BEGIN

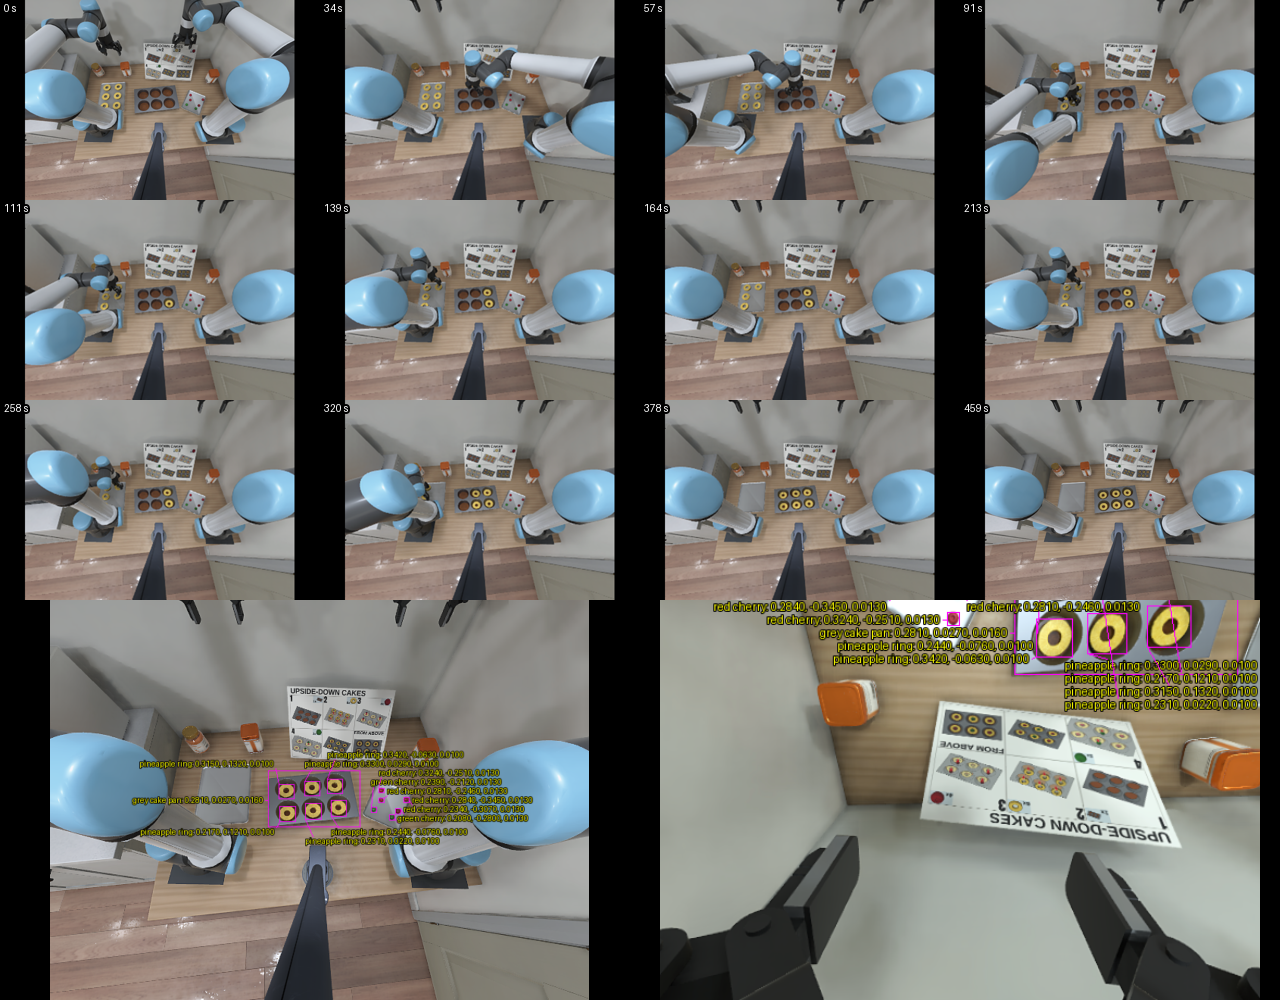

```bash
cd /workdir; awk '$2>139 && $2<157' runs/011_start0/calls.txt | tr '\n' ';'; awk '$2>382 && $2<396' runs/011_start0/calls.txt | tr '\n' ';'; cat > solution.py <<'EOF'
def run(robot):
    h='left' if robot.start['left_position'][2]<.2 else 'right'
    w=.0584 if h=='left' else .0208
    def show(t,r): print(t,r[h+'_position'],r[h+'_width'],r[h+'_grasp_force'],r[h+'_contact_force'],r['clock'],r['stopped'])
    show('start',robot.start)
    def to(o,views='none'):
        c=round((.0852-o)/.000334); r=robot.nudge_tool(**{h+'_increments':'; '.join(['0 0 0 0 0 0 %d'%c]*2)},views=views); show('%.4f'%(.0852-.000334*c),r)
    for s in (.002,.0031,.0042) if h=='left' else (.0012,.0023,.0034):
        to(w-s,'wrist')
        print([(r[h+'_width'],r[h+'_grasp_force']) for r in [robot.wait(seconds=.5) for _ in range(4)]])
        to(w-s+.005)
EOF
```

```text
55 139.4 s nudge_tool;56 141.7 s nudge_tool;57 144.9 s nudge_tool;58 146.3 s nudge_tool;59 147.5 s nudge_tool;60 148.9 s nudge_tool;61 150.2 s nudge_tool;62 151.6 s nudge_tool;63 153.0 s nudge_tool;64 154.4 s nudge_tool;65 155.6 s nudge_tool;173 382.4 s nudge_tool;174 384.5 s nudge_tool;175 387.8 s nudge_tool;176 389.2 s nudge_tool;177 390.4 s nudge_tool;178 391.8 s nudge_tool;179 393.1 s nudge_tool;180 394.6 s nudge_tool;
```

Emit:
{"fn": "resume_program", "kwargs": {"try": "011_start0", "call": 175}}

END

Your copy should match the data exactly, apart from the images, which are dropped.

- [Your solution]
```bash
cd /workdir; awk '$2>139 && $2<157' runs/011_start0/calls.txt | tr '\n' ';'; awk '$2>382 && $2<396' runs/011_start0/calls.txt | tr '\n' ';'; cat > solution.py <<'EOF'
def run(robot):
    h='left' if robot.start['left_position'][2]<.2 else 'right'
    w=.0584 if h=='left' else .0208
    def show(t,r): print(t,r[h+'_position'],r[h+'_width'],r[h+'_grasp_force'],r[h+'_contact_force'],r['clock'],r['stopped'])
    show('start',robot.start)
    def to(o,views='none'):
        c=round((.0852-o)/.000334); r=robot.nudge_tool(**{h+'_increments':'; '.join(['0 0 0 0 0 0 %d'%c]*2)},views=views); show('%.4f'%(.0852-.000334*c),r)
    for s in (.002,.0031,.0042) if h=='left' else (.0012,.0023,.0034):
        to(w-s,'wrist')
        print([(r[h+'_width'],r[h+'_grasp_force']) for r in [robot.wait(seconds=.5) for _ in range(4)]])
        to(w-s+.005)
EOF
```

```text
55 139.4 s nudge_tool;56 141.7 s nudge_tool;57 144.9 s nudge_tool;58 146.3 s nudge_tool;59 147.5 s nudge_tool;60 148.9 s nudge_tool;61 150.2 s nudge_tool;62 151.6 s nudge_tool;63 153.0 s nudge_tool;64 154.4 s nudge_tool;65 155.6 s nudge_tool;173 382.4 s nudge_tool;174 384.5 s nudge_tool;175 387.8 s nudge_tool;176 389.2 s nudge_tool;177 390.4 s nudge_tool;178 391.8 s nudge_tool;179 393.1 s nudge_tool;180 394.6 s nudge_tool;
```

Emit:
{"fn": "resume_program", "kwargs": {"try": "011_start0", "call": 175}}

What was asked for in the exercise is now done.